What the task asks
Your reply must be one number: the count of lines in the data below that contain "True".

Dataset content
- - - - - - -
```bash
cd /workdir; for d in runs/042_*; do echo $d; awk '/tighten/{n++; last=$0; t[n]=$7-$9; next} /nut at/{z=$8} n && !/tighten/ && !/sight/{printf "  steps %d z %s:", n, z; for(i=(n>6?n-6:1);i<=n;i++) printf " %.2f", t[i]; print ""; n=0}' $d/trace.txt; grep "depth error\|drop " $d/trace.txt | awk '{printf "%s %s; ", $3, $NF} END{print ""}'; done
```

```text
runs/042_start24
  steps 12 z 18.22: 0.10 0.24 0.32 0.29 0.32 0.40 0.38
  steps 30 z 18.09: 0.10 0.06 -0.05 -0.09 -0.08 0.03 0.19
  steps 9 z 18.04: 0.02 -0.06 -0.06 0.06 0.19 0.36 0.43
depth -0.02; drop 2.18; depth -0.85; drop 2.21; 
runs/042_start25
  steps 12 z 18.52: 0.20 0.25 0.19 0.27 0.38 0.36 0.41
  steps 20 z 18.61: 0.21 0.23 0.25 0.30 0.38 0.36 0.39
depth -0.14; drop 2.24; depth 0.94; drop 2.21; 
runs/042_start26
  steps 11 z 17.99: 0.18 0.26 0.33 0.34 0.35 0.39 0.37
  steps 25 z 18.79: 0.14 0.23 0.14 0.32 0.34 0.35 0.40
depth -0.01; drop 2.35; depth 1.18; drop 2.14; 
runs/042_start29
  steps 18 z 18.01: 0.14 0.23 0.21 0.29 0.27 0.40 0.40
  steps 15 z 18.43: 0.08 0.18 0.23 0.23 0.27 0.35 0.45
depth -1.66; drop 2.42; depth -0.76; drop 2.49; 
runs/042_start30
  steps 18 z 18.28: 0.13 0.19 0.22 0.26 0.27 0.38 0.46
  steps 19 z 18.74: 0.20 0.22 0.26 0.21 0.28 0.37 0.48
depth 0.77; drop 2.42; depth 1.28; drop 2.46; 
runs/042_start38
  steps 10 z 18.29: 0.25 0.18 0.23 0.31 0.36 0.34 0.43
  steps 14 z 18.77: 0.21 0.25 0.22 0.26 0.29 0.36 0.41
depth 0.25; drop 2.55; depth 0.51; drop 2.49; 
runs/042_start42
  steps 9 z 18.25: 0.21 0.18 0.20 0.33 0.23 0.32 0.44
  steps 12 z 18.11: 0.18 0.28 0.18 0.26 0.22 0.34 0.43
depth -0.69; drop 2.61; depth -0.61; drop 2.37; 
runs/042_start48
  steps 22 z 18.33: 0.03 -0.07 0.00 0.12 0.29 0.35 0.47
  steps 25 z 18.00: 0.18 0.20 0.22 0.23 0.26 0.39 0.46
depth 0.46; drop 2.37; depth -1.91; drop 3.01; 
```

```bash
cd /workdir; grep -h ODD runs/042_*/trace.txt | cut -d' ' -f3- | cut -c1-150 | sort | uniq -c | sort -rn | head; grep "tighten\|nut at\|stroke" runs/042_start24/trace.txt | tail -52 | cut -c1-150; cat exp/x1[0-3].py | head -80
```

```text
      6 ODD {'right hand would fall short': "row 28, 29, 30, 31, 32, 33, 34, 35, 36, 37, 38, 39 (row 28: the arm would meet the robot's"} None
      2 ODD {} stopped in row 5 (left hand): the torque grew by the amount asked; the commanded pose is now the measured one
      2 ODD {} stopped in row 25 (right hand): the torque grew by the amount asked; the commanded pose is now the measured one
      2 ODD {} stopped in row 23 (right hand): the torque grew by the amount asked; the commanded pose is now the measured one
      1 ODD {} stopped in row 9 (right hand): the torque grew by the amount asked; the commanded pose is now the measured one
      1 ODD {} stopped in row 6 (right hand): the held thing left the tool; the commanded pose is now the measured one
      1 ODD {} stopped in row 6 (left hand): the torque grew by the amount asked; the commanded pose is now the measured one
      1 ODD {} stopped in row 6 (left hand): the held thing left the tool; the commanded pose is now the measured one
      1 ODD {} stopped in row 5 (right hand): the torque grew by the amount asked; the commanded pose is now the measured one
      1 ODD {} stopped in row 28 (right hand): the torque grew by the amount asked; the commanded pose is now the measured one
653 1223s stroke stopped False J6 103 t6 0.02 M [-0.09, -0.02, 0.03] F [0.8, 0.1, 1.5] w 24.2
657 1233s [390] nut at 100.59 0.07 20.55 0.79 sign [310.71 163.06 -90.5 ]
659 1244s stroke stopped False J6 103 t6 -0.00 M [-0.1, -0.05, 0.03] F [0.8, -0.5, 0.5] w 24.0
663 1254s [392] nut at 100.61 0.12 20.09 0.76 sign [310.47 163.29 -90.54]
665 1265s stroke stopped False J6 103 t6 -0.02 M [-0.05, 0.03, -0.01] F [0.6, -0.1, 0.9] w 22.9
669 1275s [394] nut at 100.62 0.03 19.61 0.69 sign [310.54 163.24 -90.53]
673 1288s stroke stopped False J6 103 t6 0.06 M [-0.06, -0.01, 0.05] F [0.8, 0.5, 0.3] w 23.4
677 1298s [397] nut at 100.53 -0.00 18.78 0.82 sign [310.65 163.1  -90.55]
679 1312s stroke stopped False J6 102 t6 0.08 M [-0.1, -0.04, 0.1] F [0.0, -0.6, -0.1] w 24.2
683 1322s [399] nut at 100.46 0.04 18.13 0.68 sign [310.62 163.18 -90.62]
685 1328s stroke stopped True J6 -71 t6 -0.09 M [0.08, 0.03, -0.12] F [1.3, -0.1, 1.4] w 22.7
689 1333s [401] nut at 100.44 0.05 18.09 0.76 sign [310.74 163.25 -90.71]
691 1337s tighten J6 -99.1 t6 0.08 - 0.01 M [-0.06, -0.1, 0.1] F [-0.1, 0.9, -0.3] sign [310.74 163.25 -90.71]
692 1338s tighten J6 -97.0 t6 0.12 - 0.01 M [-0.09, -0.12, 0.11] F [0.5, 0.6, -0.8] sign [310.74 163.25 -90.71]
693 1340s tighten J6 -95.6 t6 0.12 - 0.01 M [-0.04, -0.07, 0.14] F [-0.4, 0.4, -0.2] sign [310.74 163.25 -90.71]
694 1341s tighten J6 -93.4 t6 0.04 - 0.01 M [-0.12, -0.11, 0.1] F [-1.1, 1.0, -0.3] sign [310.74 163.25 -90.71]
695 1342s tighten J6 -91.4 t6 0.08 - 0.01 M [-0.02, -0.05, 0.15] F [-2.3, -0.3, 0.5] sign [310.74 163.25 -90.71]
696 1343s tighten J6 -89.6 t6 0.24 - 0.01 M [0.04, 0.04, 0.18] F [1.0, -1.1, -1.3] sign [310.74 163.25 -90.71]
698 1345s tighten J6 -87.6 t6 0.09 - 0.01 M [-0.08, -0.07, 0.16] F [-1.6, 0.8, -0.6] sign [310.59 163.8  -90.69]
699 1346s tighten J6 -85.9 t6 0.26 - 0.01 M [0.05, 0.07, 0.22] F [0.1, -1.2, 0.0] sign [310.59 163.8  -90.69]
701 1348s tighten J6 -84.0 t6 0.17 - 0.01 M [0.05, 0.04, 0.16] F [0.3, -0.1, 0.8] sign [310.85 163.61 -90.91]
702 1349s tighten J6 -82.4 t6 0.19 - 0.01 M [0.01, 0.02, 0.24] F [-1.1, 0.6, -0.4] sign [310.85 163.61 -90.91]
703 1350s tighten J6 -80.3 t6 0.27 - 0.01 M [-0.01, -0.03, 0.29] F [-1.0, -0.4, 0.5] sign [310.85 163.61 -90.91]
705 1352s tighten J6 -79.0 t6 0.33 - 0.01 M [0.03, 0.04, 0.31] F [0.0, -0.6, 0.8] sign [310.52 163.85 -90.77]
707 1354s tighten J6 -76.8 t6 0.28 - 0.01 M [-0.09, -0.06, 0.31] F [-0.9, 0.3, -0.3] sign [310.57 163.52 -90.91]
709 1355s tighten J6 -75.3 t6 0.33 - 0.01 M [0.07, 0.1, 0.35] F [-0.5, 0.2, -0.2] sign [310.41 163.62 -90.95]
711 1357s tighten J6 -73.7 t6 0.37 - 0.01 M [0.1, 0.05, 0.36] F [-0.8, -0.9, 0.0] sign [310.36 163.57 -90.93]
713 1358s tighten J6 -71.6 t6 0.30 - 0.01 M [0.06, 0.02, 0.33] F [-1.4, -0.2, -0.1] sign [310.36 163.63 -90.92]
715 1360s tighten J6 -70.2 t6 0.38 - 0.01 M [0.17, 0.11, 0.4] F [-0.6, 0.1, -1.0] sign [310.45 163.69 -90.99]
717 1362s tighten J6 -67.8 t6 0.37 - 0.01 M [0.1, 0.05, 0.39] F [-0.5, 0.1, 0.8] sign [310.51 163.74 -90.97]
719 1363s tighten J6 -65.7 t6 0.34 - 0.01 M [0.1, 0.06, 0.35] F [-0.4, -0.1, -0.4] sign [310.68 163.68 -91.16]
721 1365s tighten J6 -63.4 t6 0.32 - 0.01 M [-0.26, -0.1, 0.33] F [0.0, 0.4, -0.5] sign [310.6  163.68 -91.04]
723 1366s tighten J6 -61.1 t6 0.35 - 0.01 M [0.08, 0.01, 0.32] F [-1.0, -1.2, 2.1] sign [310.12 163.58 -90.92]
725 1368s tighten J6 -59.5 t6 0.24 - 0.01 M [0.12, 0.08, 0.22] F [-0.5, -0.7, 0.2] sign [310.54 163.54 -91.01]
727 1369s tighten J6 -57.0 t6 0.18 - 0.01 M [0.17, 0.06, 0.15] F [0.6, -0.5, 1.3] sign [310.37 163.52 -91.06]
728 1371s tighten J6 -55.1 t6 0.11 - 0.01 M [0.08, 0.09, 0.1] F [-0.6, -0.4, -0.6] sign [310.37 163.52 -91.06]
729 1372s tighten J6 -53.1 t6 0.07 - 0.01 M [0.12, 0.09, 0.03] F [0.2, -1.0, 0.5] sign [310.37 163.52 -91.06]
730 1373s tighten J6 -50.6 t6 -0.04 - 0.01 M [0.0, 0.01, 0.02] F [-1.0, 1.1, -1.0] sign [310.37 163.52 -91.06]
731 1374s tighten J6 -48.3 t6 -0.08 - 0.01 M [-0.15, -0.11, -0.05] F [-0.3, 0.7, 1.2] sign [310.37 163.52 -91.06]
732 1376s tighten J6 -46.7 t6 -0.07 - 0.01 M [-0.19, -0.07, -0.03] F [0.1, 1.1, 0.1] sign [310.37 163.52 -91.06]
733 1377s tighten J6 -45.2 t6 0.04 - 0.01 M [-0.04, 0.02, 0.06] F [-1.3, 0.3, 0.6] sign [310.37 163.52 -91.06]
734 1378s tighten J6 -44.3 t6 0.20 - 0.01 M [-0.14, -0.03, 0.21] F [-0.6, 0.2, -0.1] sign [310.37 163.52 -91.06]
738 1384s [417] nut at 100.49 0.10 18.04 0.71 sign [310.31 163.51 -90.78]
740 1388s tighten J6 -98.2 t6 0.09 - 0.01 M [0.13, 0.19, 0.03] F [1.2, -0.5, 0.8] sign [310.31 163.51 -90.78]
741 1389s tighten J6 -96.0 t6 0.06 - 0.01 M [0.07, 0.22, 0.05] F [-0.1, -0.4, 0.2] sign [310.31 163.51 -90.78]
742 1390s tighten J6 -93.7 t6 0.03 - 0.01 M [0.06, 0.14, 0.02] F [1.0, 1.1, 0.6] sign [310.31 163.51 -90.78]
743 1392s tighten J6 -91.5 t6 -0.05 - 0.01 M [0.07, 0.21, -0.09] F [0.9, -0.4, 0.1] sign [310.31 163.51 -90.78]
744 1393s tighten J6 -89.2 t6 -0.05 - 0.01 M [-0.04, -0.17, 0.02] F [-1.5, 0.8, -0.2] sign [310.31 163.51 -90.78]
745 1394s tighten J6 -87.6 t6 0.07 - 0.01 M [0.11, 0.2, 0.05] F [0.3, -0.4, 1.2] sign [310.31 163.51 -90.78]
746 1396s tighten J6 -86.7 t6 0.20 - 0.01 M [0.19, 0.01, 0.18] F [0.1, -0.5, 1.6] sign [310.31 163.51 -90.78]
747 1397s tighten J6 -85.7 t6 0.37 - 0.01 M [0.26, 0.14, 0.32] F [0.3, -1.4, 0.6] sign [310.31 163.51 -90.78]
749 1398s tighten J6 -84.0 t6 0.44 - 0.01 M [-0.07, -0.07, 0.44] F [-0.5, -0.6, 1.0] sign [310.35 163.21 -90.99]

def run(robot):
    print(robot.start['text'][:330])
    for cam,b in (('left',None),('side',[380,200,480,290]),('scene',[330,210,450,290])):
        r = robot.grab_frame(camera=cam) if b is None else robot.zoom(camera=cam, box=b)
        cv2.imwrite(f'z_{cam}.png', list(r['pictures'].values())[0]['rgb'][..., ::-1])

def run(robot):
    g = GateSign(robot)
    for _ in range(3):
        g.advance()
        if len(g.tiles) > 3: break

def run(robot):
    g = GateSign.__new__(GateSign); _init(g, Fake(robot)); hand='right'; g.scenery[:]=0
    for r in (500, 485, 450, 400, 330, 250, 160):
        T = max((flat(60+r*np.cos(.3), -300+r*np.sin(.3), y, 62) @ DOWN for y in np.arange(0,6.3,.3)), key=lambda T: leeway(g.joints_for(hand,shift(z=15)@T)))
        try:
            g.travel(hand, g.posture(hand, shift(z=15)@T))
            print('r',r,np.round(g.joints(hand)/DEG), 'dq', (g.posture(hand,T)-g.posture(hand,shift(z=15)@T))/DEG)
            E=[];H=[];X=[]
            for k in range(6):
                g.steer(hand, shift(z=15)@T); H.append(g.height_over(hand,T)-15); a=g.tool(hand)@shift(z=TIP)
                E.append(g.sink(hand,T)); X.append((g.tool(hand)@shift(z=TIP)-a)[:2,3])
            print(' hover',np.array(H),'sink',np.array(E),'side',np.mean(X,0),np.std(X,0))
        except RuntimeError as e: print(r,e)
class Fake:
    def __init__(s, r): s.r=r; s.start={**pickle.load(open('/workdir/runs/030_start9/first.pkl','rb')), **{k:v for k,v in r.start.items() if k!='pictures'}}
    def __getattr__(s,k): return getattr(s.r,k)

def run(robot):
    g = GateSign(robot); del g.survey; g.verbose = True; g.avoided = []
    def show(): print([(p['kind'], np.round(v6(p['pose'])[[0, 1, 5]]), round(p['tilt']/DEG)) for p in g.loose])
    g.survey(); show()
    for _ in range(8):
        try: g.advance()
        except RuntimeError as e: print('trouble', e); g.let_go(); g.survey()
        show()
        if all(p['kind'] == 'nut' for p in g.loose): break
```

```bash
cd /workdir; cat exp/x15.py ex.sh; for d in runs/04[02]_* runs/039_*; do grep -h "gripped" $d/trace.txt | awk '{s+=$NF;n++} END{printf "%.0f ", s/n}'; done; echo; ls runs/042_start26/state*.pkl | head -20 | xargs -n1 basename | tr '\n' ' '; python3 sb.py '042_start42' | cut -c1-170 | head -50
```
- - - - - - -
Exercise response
2